Mast cell secretory system

Mast cells (MCs), the term coined by Ehrlich (1876) for highly granular cells with a propensity for basic stains such as toluidine blue, are able to store inflammatory mediators in secretory granules. Mediator release occurs in response to a variety of stimuli, the best characterised of which involves antigenic stimulation via high affinity receptor for IgE (FcεRI).

Three different types of mediators have been described in MCs:
1. Pre-formed and stored mediators, such as histamine, serotonin and tryptase.
2. Newly synthesised mediators, such as interleukins and cytokines, IFNs, TNF-, IL3 and IL4.
3. Lipid mediators, such as PGD2, PGE2, LTB4, LTC4 and PAF.

Mast cell mediators play an important role in cell-cell interactions and their cross-talk with other cells such as B and T cells and macrophages. Some of these mediators are able to impose a self-regulatory effect on MC for regulated-expression of co-stimulatory molecules, and this mechanism increases the efficacy of mast cells in T cell activation (Sayed and Brown 2007). These interactions are important mechanisms to stimulate primary and secondary immuneresponses against pathogens. In addition to T cells stimulators, MCs can produce several products that can promote dendritic cells (DC) to undergo migration and maturation (Marshall 2004; Galli, Nakae et al. 2005).

Mast cell mediators also contribute in their pathogenesis in MCs-related diseases. For example, tryptase, chymase, IL-4 and IL-13 have been demonstrated to have a range of actions consistent with key roles in inflammation, tissue remodelling, and bronchial hyperresponsiveness, that are observed in allergic asthma (Hart 2001).

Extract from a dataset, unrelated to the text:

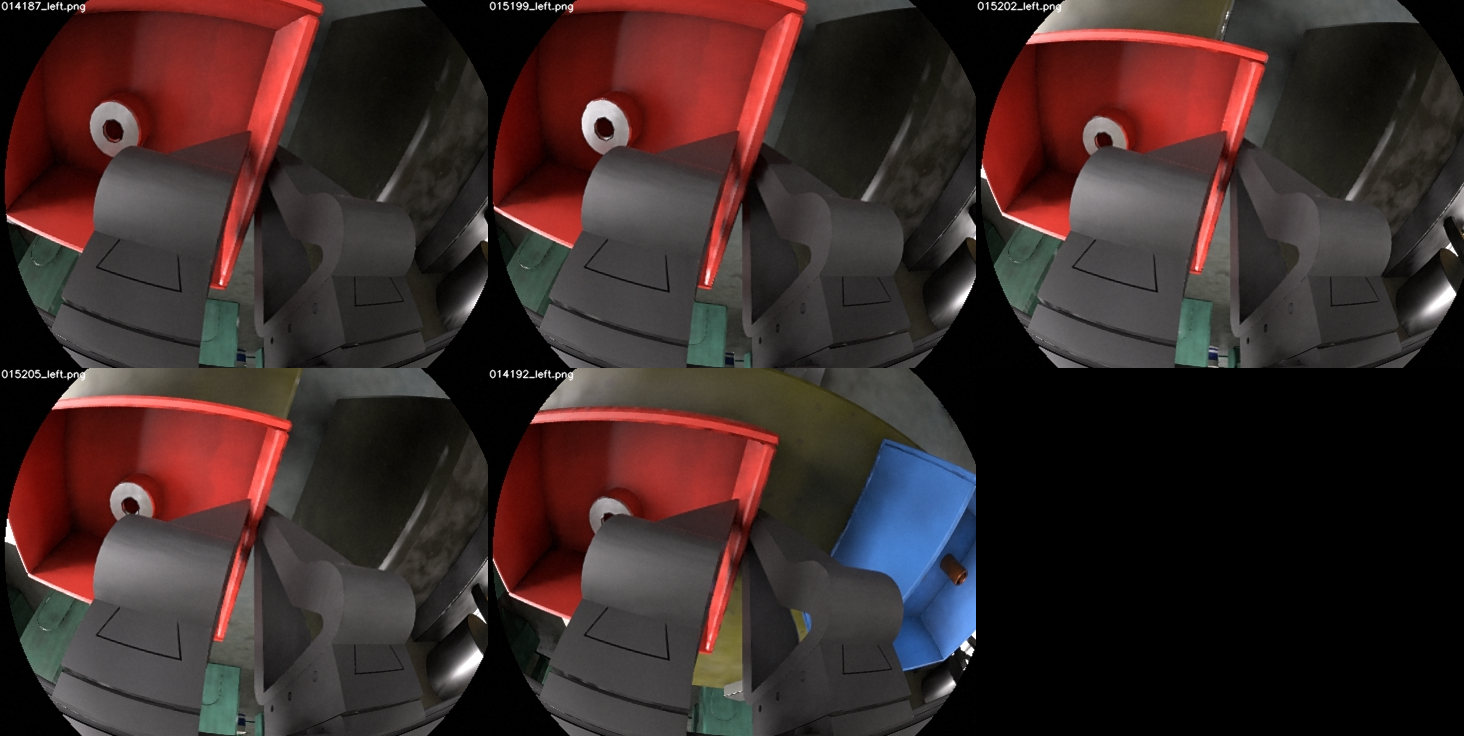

In recent years, the secretory system in MCs and some other hematopoietic cells has increasingly attracted the attention of cell biologist as a paradigm for a unique machinery of regulated secretion (Griffiths 1996). The general idea concerning the origin of secretory granules is that they are budding from the Golgi apparatus. Protein mediators are synthesised on ribosomes and transferred to endoplasmic reticulum and from there to Golgi organelles, where they are stored in the secretory granules following a variety of post-translational modifications. Cell stimulation via membrane receptors is the common mechanism for the fusion of secretory granules with the cytoplasmic membrane, which initiates release of mediators.

Mast cells contain acidic, enzyme-containing intracellular compartments, called lysosomes, which derive from endocytic vesicles and form part of the digestive system of cell. For many years, lysosomes were considered to be the final point of endocytic process. However, new data about secretory mechanism of mast cells suggest the existence of a new kind of lysosomes, called secretory lysosomes (Stinchcombe and Griffiths 1999). This regulated secretory system has been reported not only for mast cells, but also for some other hematopoetic cells, such as neutrophils, basophils, T and B cells, platelets and some other non-hematopoetics cells, such as melanocytes (Stinchcombe and Griffiths 1999).